A practical, year‑round guide to planning family dinners, offering weekly menus arranged for four weeks each month and tailored to seasonal ingredients and the average American market. The author emphasizes variety, economy, and the tasteful reuse of leftovers, providing techniques for stretching meats and transforming cold cuts, crumbs, gravies, and other odds‑and‑ends into attractive meals. Guidance includes larder and refrigerator management, balancing thrift with hospitality, and simplifying company dinners so everyday good cooking will suffice for entertaining. The tone is instructional and focused on achieving consistent, well‑cooked meals without waste or extravagance.

Giblet Soup.

Clean and cut the giblets of your fowls into three pieces each. Stew tender in a pint of water. Take the cake of fat from the broth set by yesterday. Put a half cupful aside for your macaroni sauce. Warm the rest and strain out the bones, etc. Return to the fire, boil up and skim, chop the giblets fine and put them in with the water in which they were boiled. Simmer a quarter of an hour; stir in half a cupful of fine, dry bread-crumbs. Season, if necessary; boil ten minutes longer, stirring often, and pour out.

Smothered Chickens.

Prepare the chickens as for broiling, splitting each down the back. Lay flat in a dripping-pan, pour a cupful of boiling water upon them; set in the oven and invert another pan over them, so as to cover them tightly. Roast half an hour, lift the cover and baste freely with butter. In ten minutes more, baste with gravy from the dripping-pan. In five more, with melted butter—abundantly—going all over the fowls. Keeping the chickens covered except while basting them, increase the heat, until you ascertain, by testing with a fork, that they are done. They should be coffee-colored all over, rather than brown. Dish, salt and pepper them; cover while you thicken the gravy with browned flour, adding a little hot water, pepper, salt, and chopped parsley. Boil up; put a few spoonfuls over the chickens—the rest in a gravy tureen.

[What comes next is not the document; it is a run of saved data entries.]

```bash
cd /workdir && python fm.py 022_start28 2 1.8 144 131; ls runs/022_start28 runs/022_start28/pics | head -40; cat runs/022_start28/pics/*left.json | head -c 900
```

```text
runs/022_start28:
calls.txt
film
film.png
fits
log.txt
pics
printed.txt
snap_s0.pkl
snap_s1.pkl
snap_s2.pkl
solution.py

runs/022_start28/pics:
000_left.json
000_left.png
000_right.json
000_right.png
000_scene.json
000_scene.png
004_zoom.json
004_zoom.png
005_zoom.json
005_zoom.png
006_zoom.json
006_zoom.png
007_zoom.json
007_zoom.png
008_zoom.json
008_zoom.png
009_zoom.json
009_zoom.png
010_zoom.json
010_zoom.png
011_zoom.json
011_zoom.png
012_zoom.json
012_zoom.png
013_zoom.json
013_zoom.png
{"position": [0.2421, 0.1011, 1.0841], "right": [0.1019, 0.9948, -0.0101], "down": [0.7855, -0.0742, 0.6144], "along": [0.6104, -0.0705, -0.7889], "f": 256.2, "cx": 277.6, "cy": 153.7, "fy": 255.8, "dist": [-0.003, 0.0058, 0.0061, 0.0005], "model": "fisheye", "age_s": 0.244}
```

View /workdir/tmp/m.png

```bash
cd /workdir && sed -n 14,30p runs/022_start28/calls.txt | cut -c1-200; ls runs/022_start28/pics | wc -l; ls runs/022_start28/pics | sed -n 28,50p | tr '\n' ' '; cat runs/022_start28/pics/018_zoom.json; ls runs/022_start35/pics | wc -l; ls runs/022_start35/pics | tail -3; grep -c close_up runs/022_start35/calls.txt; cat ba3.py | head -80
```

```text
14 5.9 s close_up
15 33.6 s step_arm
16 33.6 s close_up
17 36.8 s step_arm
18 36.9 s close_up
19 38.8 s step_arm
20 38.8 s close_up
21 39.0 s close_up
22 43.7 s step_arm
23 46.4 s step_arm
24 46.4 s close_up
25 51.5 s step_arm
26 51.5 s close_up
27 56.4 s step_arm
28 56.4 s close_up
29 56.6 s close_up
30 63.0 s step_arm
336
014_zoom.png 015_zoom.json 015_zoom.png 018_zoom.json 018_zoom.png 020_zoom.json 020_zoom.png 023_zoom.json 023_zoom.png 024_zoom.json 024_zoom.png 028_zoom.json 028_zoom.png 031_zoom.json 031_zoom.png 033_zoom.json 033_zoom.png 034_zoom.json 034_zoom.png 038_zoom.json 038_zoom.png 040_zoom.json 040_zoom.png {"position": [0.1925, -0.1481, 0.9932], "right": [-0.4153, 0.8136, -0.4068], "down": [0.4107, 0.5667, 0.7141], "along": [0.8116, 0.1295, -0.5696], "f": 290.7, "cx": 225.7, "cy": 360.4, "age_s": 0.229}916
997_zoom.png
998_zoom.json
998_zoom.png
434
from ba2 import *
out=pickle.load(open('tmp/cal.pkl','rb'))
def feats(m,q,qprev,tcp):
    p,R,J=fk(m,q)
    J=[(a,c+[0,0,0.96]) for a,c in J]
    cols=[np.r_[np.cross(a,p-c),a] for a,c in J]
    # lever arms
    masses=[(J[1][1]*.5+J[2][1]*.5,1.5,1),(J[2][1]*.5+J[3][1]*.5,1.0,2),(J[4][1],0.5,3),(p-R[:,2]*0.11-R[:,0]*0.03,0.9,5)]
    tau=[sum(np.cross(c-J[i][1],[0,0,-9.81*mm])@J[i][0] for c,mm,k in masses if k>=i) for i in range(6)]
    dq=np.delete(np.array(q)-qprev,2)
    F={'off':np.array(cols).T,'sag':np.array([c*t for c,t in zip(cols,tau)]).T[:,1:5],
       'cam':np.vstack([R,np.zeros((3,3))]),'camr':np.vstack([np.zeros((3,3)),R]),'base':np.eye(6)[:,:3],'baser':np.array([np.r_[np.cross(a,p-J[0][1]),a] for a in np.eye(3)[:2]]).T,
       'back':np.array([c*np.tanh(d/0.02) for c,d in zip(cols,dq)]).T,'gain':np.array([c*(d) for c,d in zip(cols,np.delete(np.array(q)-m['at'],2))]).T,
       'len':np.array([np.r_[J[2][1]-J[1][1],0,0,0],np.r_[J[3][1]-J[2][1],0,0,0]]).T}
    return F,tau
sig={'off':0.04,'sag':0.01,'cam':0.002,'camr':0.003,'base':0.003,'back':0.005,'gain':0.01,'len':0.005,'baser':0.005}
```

They are extremely nice, if faithfully basted.

Macaroni with Tomato Sauce.

Break half a pound of macaroni into inch lengths. Cover with salted boiling water, and cook twenty minutes, or until tender. Have ready a sauce prepared as follows: open a can of tomatoes; take out half the contents and cut up very small. Add, with pepper and salt, and a little minced onion, to the half cup of broth reserved for this purpose, and stew together twenty minutes. Put the macaroni into a deep dish, stir well into it a large tablespoonful of butter. Add to the sauce two great spoonfuls grated cheese; boil once and strain over the macaroni, loosening the latter with a fork that the sauce may penetrate. Serve hot.

Potato Chips.

Peel and slice, round, some fine potatoes. Lay in cold water for one hour. Dry by laying them upon a dry towel and pressing with another. Fry in salted lard, quickly, to a delicate brown. Take out as soon as they are done; shake briskly in a hot colander to free them from fat, and send to table in a deep dish—uncovered—lined with a napkin.

Apple Cake.

  • 2 cups of powdered sugar.
  • 3 even cups of prepared flour.
  • ½ cup of corn-starch, wet up with a little milk.
  • ½ cup of butter, rubbed to a cream with the sugar.
  • ½ cup of sweet milk.
  • The whites of 6 eggs whipped stiff.

Add the milk to the creamed butter and sugar; then the corn-starch, lastly the flour and whites alternately. Bake in greased jelly-cake tins.

Filling.

  • 3 tart pippins, grated.
  • 1 beaten egg.
  • 1 cup of sugar.
  • Juice and grated peel of one lemon.

Beat sugar, egg, and lemon together. Grate the apples into this mixture. Put into a farina-kettle and stir until it boils. Cool before putting between the cakes.

Coffee

May to-day be passed with the cake.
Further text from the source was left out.